Monsignor Murphy said Operation Rice bore $163,199.29 plus bank interest of $139.41 for the 2018 program. After $4,360.55 for 2018 expenses and $4,600 reserve for 2019, there was $154,378.15 for distribution.
Father Santiago John Kennedy, secretary of the Jubilee 2000 Educational Society, St. Mary’s Industrial Training Institute Campus, Tamil Nadu, India, received $2,000 for training youngsters in various trades.
Father Kennedy said with the help of Operation Rice Bowl funds in the past four years, “We succeeded in opening the long-awaited new trade ‘welding section’ in our ITI campus from August 2018.”

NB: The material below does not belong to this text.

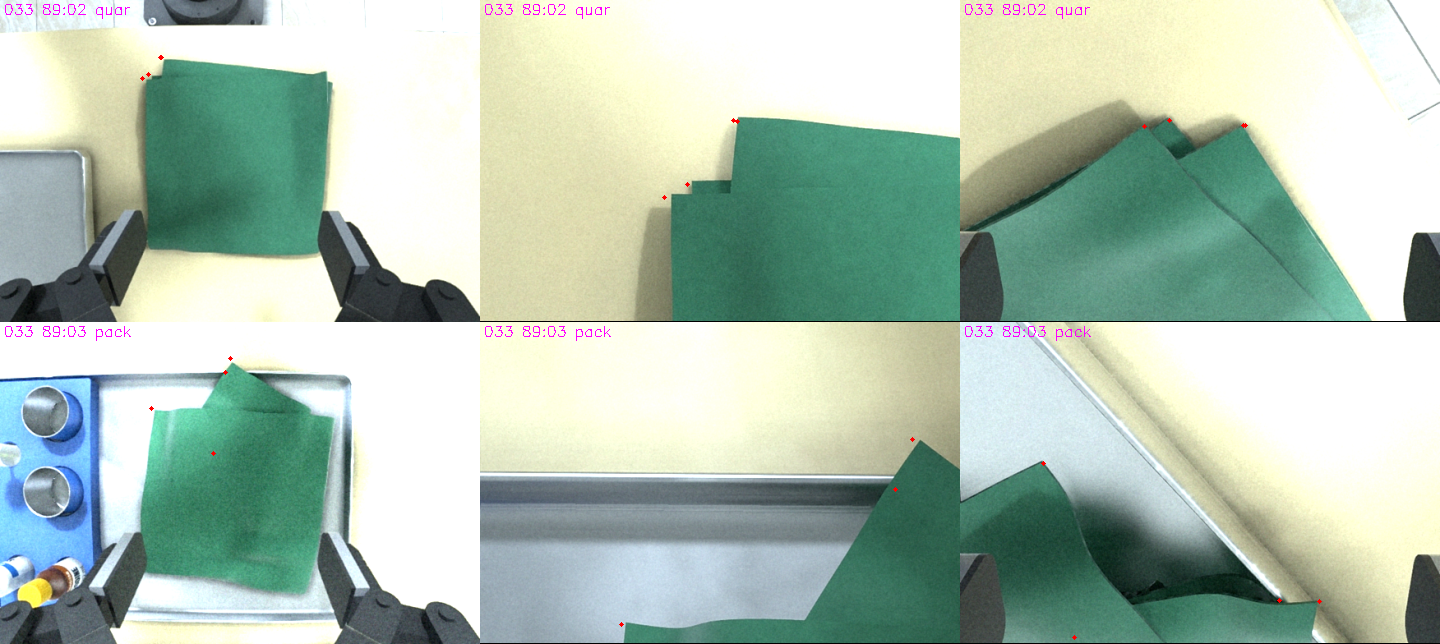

Father Kennedy said from the proceeds sent from Operation Rice Bowl, they met the expenses of constructing the lab with the following machines: TIG (Tungsten Irate Gas) welding machine, MIG (Metallic Irate Gas) welding machine, electrode oven, portable cutting machine and grinding machine.
They are able to maintain their cutting and sewing section from the help received through Operation Rice Bowl.
Father Kennedy said the ITI campus was damaged by the recent tropical storm Kaja on Nov. 15, 2018. Though there were no human causalities, the storm broke 300 coconuts and other fruit trees in the campus that were main sources of income to maintain the hostel expenses.
“It demolished some portions of compound wall and also caused major damages to power and water supply system,” he said.
“While we still expect the mission proceeds to come to our hands from your office, we struggle to spend a lot on rebuilding.”
Further needs focus on two projects.
First, “We struggle to buy the following machines for the next semester: spot welding machine, silicon arc welding machine (air-cooling), power hack sawing machine and arc welding (oil-cooling),” Father Kennedy said.
The other project is the plan to generate a solar panel with 10 kilowatts for their electrical needs.
“We appreciate sincerely your continued support by including our group in the Missionary Co-Op plan 2019,” Father Kennedy wrote in letter to Liszka.
Liszka said he will be sending Father Kennedy an invitation to return this summer to give his mission talk at some of the parishes in the Diocese of Allentown, as this is the yearly Missionary Co-Op Plan for the Diocese in 2019.
Other programs that received grants from 2018 Operation Rice Bowl were:
Diocese of Allentown, $39,021.06.
Catholic Relief Services, $47,857.29.
Missionaries of Charity of St. Teresa of Calcutta, $20,000.
Venezuelan Hammitarian Mission, $22,000.
Eight other mission groups, including Father Kennedy’s mission, received a combined total of $16,000, including Angelic Sisters of St. Paul who serve in Easton in the Diocese of Allentown; Diocese of Koothavakkam, India; Pearl Academy, Father Kumar, India; and Pastoral Evangelization and Children Organization (PEACE), which oversees the educational needs of the students in their schools.
Also, Missionary Sisters of the Holy Rosary, Bryn Mawr, Archdiocese of Philadelphia; Missionary Sisters of the Sacred Heart of Jesus, Reading; and Sisters of Christ the Light, Sister Agnes Mather, India, who teach hearing impaired children.
Bishop’s Discretionary Fund, $7,500.